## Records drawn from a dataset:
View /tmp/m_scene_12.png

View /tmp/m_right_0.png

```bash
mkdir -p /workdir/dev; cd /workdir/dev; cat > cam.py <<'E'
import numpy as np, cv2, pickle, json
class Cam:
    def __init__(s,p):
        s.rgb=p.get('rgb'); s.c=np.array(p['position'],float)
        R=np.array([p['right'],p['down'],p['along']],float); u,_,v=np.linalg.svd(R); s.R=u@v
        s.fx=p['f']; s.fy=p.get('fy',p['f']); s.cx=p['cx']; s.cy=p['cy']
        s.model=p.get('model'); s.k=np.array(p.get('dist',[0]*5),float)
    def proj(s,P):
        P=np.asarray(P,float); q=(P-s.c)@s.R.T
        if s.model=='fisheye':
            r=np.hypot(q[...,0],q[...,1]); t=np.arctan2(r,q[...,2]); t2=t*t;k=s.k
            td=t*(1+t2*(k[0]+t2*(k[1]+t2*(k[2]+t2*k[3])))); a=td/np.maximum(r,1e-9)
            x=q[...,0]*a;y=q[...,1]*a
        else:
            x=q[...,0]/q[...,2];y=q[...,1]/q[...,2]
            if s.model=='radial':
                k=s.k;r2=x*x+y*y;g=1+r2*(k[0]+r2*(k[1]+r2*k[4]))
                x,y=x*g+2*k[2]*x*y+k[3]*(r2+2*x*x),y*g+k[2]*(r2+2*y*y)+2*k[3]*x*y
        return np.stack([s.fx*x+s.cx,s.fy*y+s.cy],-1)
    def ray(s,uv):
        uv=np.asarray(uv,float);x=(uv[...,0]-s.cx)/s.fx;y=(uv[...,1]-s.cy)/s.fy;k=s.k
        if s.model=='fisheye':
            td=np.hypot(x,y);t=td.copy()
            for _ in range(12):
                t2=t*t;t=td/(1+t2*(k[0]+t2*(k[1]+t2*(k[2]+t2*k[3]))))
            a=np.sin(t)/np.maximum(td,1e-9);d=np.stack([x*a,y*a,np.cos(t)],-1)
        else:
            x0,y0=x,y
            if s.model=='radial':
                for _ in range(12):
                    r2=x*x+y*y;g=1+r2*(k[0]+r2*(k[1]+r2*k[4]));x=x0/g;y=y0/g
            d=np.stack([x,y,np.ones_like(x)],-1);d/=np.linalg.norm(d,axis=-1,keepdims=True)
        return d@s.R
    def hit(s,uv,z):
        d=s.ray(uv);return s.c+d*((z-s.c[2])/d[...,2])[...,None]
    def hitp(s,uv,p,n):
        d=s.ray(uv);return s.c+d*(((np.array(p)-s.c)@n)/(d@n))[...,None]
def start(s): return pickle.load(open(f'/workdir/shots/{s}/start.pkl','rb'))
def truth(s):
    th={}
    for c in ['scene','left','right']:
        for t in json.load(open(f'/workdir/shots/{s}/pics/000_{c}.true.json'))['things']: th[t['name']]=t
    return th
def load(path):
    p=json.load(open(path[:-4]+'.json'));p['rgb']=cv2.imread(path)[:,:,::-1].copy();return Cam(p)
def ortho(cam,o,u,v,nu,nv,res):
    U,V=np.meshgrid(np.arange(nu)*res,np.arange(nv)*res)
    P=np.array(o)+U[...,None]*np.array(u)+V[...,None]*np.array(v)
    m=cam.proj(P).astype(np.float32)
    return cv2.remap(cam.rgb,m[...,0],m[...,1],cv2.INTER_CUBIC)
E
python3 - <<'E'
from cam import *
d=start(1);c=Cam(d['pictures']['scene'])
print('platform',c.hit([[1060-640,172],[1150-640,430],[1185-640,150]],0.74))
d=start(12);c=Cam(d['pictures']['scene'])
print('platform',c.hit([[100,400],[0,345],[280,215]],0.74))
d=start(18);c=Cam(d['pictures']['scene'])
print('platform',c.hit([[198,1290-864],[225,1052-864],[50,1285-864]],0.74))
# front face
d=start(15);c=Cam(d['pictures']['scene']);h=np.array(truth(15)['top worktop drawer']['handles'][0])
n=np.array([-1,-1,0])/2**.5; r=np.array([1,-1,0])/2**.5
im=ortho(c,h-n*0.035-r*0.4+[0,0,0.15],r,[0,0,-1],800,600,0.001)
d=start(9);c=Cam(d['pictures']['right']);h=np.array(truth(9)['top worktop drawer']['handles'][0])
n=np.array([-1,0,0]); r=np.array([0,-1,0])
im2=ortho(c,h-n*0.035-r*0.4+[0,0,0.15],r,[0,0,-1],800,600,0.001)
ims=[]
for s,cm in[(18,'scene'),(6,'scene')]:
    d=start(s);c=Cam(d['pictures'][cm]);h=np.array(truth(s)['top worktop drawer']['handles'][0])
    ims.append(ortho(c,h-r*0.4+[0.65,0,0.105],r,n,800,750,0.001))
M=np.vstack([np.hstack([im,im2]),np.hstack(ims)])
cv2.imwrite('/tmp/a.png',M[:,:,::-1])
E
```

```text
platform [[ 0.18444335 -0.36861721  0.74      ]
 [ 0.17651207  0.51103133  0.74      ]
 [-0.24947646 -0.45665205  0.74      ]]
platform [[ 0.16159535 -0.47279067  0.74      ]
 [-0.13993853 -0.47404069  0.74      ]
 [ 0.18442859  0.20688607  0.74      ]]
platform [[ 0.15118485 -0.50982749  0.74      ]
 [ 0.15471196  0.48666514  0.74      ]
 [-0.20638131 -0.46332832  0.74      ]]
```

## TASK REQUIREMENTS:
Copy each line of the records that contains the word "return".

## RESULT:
        return np.stack([s.fx*x+s.cx,s.fy*y+s.cy],-1)
        return d@s.R
        d=s.ray(uv);return s.c+d*((z-s.c[2])/d[...,2])[...,None]
        d=s.ray(uv);return s.c+d*(((np.array(p)-s.c)@n)/(d@n))[...,None]
def start(s): return pickle.load(open(f'/workdir/shots/{s}/start.pkl','rb'))
    return th
    p=json.load(open(path[:-4]+'.json'));p['rgb']=cv2.imread(path)[:,:,::-1].copy();return Cam(p)
    return cv2.remap(cam.rgb,m[...,0],m[...,1],cv2.INTER_CUBIC)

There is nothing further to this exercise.